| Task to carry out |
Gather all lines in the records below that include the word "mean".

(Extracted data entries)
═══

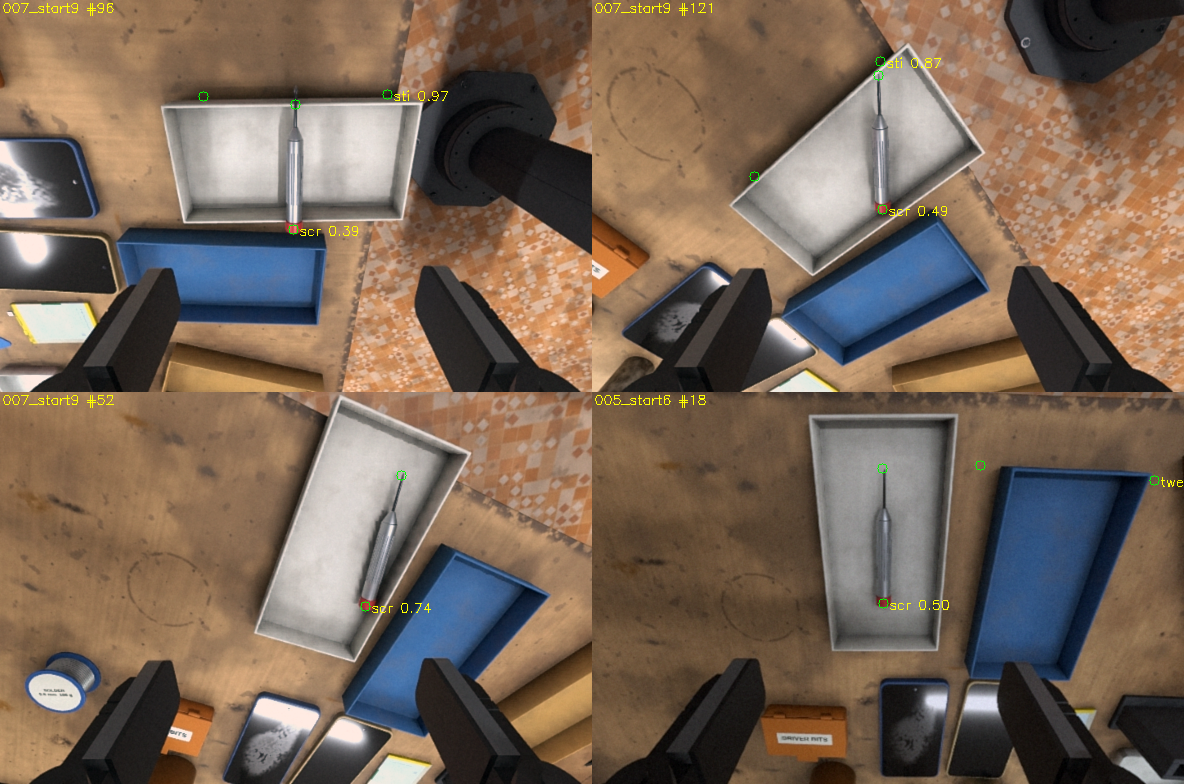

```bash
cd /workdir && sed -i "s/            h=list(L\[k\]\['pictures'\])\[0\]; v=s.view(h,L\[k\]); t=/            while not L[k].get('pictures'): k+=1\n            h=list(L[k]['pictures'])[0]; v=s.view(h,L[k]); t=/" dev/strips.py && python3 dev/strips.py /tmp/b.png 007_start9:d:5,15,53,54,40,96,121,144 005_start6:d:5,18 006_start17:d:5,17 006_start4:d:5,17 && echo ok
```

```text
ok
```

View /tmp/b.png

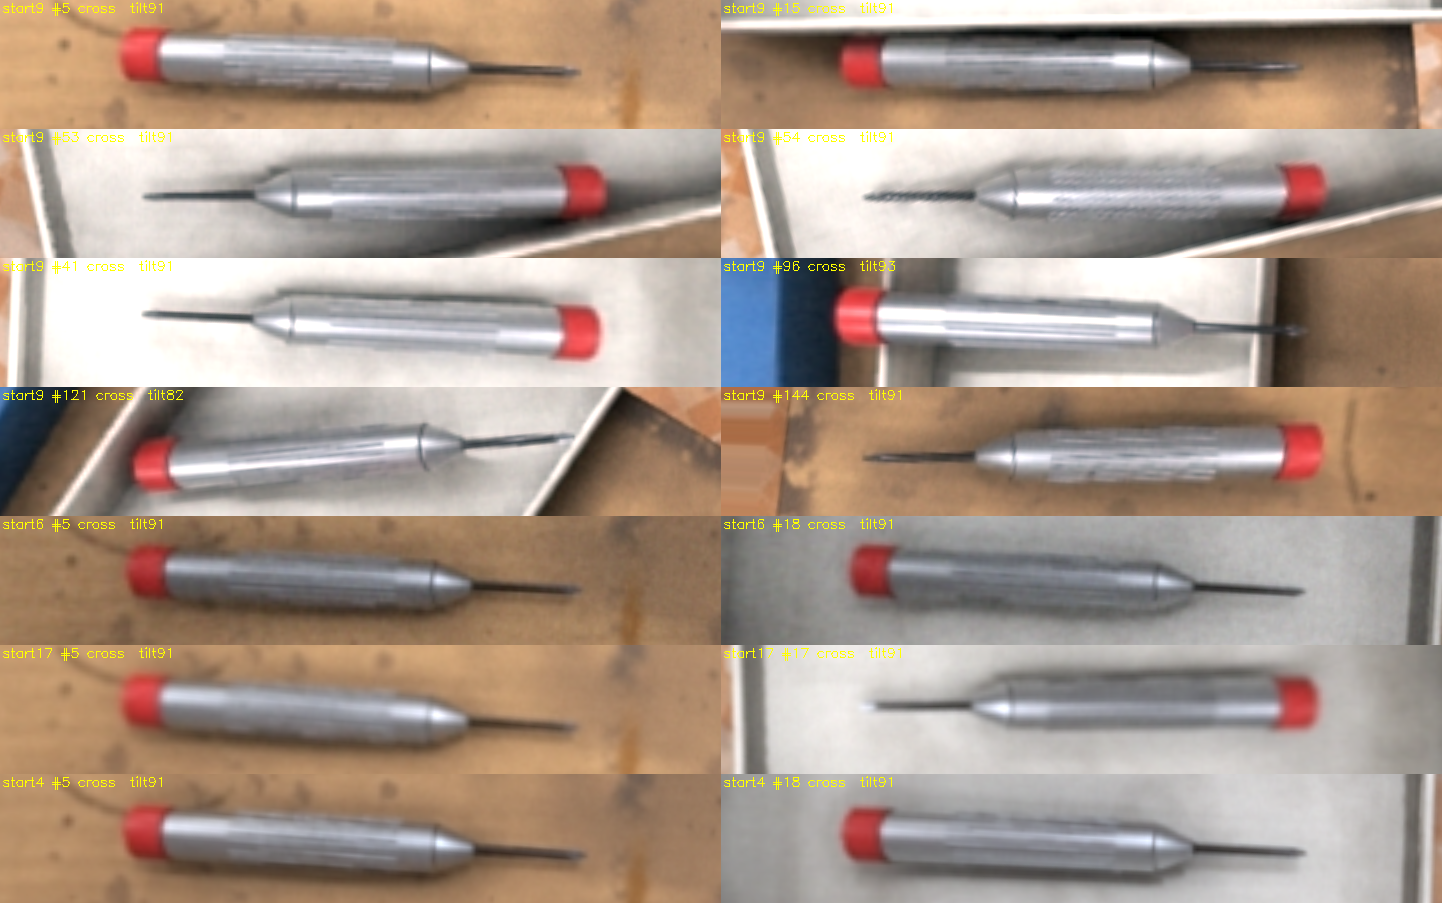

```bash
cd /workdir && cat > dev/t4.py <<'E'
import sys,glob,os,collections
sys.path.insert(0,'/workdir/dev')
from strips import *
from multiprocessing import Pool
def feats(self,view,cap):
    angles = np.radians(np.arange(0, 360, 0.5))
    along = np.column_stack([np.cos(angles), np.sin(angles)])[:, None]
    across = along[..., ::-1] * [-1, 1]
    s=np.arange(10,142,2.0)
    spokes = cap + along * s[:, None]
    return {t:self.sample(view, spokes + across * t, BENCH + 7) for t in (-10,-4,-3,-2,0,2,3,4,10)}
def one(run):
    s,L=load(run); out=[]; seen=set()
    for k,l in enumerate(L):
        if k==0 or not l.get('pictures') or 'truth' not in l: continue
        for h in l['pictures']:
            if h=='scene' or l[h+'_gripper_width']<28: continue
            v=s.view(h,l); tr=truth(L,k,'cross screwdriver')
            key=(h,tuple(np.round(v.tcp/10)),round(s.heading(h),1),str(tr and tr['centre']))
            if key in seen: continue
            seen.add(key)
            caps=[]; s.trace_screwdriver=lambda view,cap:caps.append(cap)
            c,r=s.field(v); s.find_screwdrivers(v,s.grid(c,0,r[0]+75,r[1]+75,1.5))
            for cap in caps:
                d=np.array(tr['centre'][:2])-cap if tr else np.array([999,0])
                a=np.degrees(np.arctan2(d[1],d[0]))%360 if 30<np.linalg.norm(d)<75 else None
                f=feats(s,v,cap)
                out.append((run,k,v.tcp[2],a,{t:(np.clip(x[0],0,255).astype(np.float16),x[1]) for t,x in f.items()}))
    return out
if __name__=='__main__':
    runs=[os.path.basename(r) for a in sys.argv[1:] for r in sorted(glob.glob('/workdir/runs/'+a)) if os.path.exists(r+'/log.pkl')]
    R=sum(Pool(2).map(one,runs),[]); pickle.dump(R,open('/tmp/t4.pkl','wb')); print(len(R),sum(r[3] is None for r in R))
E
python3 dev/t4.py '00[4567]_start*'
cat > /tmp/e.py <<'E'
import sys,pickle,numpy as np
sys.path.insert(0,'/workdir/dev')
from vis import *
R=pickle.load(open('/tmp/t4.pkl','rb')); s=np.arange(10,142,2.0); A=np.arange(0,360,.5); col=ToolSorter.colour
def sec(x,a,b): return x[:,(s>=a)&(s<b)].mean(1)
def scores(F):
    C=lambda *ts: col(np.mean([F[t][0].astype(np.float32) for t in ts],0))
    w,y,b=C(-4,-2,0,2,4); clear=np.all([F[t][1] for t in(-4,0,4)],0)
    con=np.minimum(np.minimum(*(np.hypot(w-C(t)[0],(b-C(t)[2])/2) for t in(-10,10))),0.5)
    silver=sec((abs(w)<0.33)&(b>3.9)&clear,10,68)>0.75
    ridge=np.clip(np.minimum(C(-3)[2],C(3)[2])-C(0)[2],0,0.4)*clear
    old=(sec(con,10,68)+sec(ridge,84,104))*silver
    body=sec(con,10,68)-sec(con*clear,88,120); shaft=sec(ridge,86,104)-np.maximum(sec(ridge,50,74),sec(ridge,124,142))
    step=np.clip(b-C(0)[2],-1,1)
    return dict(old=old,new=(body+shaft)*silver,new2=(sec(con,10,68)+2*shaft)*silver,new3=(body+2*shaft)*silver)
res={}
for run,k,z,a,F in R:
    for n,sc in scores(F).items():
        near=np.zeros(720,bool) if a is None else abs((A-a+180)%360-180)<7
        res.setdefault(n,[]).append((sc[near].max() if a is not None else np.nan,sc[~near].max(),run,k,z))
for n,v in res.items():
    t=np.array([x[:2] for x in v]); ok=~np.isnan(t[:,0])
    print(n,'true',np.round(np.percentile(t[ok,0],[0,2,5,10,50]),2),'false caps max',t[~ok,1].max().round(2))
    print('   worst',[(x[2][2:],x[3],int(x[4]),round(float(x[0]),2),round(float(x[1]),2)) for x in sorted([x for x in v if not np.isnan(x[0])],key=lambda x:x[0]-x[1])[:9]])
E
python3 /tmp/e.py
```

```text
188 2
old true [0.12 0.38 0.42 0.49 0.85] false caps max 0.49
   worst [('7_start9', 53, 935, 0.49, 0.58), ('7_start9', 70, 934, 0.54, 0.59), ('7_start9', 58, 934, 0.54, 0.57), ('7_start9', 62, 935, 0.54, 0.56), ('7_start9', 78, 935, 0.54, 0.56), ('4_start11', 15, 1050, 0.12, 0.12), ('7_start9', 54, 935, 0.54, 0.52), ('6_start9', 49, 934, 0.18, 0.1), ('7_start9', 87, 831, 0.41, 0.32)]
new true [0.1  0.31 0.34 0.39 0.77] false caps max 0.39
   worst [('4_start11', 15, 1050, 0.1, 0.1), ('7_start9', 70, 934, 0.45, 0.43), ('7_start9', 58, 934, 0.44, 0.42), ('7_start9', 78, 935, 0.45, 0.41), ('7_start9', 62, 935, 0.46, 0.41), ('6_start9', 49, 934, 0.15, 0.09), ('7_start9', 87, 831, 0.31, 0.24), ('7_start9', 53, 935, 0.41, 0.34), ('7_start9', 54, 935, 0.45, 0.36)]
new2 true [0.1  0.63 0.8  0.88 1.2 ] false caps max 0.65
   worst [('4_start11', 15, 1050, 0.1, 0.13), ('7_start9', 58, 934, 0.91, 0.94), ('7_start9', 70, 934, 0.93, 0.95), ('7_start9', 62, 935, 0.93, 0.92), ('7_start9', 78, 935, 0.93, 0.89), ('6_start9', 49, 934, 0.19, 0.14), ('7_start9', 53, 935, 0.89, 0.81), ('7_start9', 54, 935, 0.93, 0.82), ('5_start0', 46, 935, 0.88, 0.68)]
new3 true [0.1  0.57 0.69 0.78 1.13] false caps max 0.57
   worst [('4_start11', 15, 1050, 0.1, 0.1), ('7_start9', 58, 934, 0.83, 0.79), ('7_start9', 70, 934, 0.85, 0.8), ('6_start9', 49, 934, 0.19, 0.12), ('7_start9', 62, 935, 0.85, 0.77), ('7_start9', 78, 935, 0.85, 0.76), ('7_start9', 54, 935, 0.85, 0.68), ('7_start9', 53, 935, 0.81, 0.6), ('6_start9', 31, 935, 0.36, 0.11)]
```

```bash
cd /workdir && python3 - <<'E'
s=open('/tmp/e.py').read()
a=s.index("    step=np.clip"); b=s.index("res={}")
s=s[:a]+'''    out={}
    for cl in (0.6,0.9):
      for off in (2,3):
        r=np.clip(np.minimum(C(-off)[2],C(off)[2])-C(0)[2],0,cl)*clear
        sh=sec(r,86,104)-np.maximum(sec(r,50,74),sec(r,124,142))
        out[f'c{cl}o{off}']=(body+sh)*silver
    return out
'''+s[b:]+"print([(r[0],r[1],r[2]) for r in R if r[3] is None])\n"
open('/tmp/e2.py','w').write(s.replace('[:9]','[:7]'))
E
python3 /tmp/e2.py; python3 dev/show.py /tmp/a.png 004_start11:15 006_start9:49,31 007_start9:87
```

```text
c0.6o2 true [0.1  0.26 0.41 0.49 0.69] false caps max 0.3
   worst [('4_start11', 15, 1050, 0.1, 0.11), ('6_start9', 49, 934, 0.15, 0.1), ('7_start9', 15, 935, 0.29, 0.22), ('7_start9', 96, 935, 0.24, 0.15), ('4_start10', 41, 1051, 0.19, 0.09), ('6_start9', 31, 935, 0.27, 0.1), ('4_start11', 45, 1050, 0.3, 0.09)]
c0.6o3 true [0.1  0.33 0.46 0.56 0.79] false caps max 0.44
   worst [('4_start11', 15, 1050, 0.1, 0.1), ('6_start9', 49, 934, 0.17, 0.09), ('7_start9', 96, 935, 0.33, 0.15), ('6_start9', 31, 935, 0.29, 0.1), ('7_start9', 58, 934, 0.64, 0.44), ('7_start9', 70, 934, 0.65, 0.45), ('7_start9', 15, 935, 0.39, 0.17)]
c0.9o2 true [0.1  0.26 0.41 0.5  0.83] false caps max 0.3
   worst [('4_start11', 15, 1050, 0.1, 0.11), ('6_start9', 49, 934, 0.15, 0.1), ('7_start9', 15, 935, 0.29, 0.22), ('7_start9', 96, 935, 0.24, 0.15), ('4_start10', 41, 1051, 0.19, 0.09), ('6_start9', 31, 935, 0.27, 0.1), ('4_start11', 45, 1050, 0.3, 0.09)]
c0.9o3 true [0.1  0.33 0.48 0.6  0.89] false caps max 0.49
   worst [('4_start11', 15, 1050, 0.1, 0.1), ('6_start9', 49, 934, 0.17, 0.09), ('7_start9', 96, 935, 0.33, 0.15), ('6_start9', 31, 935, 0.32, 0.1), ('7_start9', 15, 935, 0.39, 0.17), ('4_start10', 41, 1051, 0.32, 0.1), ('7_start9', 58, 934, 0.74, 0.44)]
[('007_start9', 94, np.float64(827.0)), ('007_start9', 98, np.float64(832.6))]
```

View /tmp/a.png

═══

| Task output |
def sec(x,a,b): return x[:,(s>=a)&(s<b)].mean(1)
    C=lambda *ts: col(np.mean([F[t][0].astype(np.float32) for t in ts],0))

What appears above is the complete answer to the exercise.